CMS's Part B Payment Policy: The Impact on Primary Care

CMS's Part B Payment Policy: The Impact on Primary Care

On July 16, 2024, The Primary Care Collaborative hosted a discussion with CMS leaders about how Medicare Part B payment policy could improve health by strengthening primary care.

Leaders from the Centers for Medicare and Medicaid Services (CMS) outlined how recently proposed changes to Medicare Part B payment policy could strengthen primary care.

Speakers included: 

  • Dr. Meena Seshamani – Deputy Administrator, CMS; Director, Center for Medicare
  • Dr. Liz Fowler – Deputy Administrator, CMS; Director, CMS Innovation Center
  • Dr. Doug Jacobs – Chief Transformation Officer, Center for Medicare
  • Dr. Purva Rawal – Chief Strategy Officer, CMS Innovation Officer

CMS invited attendees to submit additional questions and comments about the proposed rule and encouraged folks to respond to an RFI included the proposed regulation

Following the presentation, PCC President and CEO Ann Greiner moderated a panel discussion reflecting on CMS’s presentation. The panel included:

  • Amol Navathe, MD, PhD, MedPAC; University of Pennsylvania
  • Sarah Coombs, National Partnership for Women & Families
  • Amy McKenzie, MD, Blue Cross Blue Shield of Michigan

The webinar event kicked off with remarks from CMS leaders. Introducing key elements of CMS’ new Physician Fee Schedule proposals, Dr. Seshamani explained that value-based primary care models have reduced emergency and hospital visits while meeting patient needs, and CMS plans to use these insights to create a new primary care payment bundle. This bundle, the new Advanced Primary Care Management (APCM) service will include adjustments for patient complexity to promote health equity and link services to quality measures for better Medicare outcomes. 

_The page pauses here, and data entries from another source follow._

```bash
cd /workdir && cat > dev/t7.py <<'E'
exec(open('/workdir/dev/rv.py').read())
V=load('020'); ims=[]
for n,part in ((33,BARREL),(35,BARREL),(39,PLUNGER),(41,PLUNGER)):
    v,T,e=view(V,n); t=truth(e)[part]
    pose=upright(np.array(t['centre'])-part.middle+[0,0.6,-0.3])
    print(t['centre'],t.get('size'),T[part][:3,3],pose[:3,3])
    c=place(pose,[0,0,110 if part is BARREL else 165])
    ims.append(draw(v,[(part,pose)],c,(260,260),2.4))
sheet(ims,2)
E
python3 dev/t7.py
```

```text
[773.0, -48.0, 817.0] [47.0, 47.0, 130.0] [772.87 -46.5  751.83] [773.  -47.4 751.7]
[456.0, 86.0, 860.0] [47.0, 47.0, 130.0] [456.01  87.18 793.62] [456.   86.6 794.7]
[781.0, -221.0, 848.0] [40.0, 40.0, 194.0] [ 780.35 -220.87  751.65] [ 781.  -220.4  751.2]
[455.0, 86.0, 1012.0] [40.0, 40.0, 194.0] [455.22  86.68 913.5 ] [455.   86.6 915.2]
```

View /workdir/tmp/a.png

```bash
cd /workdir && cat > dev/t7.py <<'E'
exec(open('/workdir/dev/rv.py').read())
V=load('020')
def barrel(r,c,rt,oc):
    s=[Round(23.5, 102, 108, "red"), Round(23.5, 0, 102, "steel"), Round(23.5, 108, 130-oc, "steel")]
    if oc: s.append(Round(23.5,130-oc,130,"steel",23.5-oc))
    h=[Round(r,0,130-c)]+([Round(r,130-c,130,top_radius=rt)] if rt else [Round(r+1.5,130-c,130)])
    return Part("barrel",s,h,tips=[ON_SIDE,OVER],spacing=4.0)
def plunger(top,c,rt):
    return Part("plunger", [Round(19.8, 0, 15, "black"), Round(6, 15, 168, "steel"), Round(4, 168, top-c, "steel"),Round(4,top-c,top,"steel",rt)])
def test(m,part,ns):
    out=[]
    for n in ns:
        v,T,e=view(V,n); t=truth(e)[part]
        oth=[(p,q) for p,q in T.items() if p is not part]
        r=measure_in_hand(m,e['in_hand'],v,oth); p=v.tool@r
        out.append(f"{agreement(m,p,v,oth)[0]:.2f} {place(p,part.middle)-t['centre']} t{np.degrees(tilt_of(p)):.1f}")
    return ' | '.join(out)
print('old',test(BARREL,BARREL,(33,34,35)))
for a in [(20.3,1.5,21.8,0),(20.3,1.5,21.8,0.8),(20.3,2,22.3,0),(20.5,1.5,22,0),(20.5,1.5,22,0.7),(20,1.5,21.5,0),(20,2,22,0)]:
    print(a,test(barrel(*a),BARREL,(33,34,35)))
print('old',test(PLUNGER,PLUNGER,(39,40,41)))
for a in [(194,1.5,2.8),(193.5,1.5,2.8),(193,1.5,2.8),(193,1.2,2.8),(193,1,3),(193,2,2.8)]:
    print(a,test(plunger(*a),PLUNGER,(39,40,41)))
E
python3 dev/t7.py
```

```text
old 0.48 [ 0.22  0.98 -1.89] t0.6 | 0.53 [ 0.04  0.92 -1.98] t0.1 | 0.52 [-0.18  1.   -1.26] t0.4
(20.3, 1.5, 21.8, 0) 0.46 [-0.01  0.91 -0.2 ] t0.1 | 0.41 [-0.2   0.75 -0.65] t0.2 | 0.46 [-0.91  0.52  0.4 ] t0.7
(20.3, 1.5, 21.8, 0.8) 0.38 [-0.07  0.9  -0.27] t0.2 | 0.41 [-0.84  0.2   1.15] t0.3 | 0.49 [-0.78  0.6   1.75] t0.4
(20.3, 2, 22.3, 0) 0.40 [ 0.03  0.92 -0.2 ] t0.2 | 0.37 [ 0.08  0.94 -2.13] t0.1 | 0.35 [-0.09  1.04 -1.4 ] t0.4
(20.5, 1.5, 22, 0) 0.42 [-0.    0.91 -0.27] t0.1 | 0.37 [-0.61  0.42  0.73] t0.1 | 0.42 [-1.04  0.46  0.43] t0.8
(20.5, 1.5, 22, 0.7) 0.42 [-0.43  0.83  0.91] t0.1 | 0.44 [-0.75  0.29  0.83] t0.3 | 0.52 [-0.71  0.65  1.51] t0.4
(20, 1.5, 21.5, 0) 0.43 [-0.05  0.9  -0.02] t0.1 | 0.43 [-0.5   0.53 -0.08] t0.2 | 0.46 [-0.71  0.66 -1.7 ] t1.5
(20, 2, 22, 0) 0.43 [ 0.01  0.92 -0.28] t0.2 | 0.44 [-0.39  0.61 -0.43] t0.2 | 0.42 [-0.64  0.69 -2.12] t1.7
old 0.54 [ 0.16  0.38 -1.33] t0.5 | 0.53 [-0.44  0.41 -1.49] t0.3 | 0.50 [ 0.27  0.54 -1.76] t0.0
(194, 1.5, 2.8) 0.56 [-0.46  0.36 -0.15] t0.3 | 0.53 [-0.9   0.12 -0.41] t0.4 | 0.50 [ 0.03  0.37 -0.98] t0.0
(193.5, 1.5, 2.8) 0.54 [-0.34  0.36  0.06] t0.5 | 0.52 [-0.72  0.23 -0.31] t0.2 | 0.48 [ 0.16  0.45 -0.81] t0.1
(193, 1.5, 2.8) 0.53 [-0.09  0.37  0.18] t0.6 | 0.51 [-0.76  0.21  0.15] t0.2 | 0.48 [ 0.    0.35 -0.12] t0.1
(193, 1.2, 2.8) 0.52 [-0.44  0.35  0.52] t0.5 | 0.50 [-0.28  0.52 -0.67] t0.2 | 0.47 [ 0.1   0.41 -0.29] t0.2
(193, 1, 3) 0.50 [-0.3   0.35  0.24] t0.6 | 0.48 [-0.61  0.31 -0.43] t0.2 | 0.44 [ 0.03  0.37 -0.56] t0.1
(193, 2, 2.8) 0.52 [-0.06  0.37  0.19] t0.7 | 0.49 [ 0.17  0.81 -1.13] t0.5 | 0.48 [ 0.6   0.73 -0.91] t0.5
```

Building on Dr. Seshamani’s comments, Director Fowler stated that the Innovation Center has been embedding various innovations into the Medicare program to support primary care, with a focus on collaboration across CMS. This includes the adoption of the ACO Investment Model as the Advanced Investment Payments Program as well as the upcoming ACO PC Flex Model.  She too then touched upon the proposal for new APCMt codes to enhance care coordination and team-based care. 

Dr. Jacobs explained the proposed changes in the 2025 Physician Fee Schedule related to primary care, focusing on the proposed APCM services. He detailed the three levels of APCM codes based on patient complexity and emphasized improvements in billing simplicity and care quality. He also highlighted requirements such as 24/7 care access, care management, and quality measurement. He encouraged the audience to thoroughly review proposed rules and weigh in with the agency by the close of the comment period, September 9th. 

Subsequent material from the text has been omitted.